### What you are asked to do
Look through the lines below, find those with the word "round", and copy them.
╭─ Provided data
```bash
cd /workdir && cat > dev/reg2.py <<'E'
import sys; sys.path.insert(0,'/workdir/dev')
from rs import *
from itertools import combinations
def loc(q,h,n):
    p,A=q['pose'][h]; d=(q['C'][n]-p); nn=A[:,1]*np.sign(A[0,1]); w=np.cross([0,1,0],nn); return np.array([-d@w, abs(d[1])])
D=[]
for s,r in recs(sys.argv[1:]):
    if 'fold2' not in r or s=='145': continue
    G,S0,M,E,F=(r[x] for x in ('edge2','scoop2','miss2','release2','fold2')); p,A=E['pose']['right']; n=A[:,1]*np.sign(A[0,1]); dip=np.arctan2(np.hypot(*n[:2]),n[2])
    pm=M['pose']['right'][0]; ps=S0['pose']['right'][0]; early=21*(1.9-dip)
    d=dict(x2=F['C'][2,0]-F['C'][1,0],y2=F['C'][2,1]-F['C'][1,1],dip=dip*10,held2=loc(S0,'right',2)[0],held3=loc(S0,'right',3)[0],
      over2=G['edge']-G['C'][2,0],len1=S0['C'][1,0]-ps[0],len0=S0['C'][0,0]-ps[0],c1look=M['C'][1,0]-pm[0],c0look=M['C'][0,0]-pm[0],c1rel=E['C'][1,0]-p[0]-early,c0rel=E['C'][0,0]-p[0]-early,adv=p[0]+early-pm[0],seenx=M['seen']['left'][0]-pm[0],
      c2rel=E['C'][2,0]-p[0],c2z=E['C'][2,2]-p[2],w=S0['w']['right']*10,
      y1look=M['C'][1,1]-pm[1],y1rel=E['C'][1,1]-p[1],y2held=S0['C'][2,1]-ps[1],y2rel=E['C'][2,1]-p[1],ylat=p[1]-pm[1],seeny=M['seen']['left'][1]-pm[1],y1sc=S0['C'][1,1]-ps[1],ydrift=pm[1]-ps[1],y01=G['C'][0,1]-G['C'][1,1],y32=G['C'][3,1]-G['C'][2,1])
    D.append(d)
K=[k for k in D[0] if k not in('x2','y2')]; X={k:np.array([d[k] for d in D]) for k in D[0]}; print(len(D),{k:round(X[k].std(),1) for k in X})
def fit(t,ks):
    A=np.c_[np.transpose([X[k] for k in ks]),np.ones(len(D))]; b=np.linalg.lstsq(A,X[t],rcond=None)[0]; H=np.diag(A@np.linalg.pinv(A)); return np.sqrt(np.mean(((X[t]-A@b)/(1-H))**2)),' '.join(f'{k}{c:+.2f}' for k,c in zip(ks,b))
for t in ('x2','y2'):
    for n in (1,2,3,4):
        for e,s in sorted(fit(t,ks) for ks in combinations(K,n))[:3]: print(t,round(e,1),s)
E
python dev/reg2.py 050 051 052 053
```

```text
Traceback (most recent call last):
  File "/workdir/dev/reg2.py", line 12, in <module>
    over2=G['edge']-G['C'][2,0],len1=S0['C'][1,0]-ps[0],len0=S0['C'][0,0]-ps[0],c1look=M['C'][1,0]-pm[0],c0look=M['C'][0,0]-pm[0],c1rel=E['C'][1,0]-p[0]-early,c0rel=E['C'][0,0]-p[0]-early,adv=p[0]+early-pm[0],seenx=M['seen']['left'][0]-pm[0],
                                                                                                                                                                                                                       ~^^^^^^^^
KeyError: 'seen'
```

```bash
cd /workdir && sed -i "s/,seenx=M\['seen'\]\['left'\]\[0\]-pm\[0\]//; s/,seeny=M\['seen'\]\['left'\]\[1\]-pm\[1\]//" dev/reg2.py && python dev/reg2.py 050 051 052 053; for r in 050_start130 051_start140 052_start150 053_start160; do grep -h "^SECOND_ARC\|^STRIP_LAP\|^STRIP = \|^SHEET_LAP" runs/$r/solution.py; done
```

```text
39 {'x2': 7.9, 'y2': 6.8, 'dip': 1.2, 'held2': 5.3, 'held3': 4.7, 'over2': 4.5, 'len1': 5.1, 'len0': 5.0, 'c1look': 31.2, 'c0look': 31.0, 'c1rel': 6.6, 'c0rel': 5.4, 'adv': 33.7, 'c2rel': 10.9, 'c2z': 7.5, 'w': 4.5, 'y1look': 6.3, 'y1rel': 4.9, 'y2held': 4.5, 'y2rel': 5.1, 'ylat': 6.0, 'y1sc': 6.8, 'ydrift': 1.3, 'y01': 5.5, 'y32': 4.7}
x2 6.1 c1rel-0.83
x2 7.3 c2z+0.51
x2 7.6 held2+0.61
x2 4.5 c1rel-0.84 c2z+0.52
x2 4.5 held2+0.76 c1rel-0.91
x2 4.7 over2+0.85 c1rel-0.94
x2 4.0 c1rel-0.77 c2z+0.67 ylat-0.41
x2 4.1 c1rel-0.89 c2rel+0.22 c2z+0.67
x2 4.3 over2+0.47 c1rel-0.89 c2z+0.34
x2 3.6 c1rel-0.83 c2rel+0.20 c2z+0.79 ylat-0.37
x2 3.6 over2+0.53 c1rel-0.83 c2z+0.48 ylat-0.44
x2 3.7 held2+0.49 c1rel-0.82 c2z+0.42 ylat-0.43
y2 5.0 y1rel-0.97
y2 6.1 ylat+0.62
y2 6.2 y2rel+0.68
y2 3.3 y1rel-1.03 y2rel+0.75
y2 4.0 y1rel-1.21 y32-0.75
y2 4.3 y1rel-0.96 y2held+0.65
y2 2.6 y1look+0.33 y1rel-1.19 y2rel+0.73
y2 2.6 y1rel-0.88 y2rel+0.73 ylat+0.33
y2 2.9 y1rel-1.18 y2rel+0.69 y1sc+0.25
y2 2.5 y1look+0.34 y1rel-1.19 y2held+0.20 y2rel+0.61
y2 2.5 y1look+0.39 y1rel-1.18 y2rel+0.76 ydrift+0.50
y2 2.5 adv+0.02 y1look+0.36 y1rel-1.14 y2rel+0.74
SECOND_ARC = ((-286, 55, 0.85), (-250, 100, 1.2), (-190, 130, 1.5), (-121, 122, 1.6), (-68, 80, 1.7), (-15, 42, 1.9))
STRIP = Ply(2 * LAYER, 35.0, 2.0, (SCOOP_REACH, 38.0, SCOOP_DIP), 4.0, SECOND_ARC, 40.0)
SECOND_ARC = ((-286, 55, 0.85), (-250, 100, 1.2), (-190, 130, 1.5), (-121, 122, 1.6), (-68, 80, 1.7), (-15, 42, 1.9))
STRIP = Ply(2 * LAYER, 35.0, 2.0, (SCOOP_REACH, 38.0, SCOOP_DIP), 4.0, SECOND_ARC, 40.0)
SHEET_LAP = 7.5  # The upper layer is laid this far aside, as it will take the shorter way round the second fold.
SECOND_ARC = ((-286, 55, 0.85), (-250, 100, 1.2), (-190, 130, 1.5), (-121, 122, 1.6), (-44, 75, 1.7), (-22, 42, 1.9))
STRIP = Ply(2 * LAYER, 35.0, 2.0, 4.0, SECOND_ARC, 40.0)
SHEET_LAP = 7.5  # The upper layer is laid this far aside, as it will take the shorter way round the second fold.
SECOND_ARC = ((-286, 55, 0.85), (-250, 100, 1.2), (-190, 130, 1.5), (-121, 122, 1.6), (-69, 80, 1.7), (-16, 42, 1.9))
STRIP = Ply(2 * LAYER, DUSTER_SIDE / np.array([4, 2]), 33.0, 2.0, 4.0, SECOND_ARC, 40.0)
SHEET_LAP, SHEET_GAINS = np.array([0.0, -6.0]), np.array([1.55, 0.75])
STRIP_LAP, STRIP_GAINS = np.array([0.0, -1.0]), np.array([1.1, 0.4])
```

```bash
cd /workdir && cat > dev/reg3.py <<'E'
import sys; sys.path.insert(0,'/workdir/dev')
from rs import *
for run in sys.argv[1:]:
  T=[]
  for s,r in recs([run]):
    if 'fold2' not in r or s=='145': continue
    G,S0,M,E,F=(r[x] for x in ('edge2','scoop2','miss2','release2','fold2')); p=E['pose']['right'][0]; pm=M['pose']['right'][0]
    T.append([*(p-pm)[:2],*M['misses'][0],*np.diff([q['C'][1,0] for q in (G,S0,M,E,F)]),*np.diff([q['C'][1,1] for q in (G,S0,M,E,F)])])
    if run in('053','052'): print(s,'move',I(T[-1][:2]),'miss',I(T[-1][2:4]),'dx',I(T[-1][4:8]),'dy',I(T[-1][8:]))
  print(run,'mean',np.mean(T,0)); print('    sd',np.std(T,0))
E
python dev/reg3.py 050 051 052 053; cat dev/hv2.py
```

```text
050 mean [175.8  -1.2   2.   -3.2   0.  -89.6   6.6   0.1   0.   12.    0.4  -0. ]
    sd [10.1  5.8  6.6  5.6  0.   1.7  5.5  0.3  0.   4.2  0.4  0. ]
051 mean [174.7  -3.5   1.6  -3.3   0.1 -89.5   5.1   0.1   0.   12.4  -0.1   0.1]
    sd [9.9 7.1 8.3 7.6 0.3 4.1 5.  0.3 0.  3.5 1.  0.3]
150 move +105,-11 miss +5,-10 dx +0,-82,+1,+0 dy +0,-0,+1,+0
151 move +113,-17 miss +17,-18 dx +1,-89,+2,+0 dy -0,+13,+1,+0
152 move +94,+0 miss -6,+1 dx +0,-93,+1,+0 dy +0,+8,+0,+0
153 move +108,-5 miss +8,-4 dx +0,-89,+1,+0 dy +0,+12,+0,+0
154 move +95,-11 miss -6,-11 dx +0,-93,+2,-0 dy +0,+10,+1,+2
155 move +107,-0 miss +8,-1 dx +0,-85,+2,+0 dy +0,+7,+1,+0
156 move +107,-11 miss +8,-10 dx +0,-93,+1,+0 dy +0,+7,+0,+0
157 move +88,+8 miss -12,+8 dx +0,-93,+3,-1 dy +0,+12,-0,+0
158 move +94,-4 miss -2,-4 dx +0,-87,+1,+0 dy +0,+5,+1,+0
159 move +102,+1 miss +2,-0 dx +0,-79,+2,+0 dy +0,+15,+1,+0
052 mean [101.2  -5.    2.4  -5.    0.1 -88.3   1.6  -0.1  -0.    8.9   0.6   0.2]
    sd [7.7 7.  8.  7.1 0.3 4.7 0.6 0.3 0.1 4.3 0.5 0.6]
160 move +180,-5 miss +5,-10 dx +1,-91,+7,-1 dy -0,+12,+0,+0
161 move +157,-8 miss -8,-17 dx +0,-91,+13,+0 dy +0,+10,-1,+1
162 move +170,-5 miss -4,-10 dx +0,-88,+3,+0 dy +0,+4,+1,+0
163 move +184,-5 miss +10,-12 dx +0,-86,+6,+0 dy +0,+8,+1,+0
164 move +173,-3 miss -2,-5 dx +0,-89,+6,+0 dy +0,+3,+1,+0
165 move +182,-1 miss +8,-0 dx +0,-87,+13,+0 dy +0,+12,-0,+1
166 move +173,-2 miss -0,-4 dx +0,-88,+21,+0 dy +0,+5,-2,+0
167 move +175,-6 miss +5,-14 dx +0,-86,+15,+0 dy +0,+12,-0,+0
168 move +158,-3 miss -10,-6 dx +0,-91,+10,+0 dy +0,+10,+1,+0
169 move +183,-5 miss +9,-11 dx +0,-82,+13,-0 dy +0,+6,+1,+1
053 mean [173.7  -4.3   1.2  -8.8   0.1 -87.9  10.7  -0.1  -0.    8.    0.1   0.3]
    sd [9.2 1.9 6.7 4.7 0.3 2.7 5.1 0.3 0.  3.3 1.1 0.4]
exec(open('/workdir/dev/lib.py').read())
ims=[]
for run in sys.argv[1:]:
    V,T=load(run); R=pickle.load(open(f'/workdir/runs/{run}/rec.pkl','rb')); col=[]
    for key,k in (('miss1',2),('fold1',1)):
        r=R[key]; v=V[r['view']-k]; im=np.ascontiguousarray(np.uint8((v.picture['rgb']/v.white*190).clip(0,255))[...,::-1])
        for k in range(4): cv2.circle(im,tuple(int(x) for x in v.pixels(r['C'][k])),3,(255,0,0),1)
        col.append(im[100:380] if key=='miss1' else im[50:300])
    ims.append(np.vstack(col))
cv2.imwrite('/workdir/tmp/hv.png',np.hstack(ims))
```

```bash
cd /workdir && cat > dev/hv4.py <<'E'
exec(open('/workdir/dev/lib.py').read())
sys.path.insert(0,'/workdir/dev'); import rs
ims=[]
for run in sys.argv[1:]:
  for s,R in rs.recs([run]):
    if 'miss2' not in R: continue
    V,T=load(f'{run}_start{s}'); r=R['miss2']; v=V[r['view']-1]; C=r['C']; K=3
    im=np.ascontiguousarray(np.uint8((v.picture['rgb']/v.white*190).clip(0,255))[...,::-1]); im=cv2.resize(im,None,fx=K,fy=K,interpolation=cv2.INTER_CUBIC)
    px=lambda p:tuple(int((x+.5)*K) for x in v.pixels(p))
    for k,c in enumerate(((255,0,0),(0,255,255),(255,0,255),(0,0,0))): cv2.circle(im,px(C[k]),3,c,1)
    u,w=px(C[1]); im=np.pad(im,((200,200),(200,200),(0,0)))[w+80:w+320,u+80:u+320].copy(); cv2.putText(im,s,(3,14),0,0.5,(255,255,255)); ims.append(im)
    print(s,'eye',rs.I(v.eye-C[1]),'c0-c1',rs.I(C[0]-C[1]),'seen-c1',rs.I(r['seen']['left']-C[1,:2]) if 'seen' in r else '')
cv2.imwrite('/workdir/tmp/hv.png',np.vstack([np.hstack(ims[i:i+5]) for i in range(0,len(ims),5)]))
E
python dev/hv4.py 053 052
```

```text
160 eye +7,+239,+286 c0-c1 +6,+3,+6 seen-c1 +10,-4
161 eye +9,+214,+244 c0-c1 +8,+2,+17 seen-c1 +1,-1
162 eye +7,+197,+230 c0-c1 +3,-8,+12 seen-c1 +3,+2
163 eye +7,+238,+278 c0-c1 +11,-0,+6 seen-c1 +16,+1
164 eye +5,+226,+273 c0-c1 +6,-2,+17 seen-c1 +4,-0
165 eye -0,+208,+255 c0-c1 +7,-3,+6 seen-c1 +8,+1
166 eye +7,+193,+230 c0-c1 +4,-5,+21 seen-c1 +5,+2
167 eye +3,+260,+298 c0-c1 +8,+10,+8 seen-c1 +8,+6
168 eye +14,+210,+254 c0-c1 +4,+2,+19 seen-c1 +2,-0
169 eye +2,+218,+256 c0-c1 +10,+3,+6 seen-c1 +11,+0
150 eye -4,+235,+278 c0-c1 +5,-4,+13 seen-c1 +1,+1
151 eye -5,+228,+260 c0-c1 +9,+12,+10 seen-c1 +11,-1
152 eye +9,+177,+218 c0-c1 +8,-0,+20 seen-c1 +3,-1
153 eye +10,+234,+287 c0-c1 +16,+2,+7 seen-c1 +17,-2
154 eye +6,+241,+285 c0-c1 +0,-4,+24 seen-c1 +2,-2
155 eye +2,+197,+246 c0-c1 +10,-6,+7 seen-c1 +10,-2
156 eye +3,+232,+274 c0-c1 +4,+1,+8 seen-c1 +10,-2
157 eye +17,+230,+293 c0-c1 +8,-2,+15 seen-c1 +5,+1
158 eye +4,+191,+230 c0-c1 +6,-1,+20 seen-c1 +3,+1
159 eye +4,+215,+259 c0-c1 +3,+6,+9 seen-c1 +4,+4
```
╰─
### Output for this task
K=[k for k in D[0] if k not in('x2','y2')]; X={k:np.array([d[k] for d in D]) for k in D[0]}; print(len(D),{k:round(X[k].std(),1) for k in X})
        for e,s in sorted(fit(t,ks) for ks in combinations(K,n))[:3]: print(t,round(e,1),s)
SHEET_LAP = 7.5  # The upper layer is laid this far aside, as it will take the shorter way round the second fold.
SHEET_LAP = 7.5  # The upper layer is laid this far aside, as it will take the shorter way round the second fold.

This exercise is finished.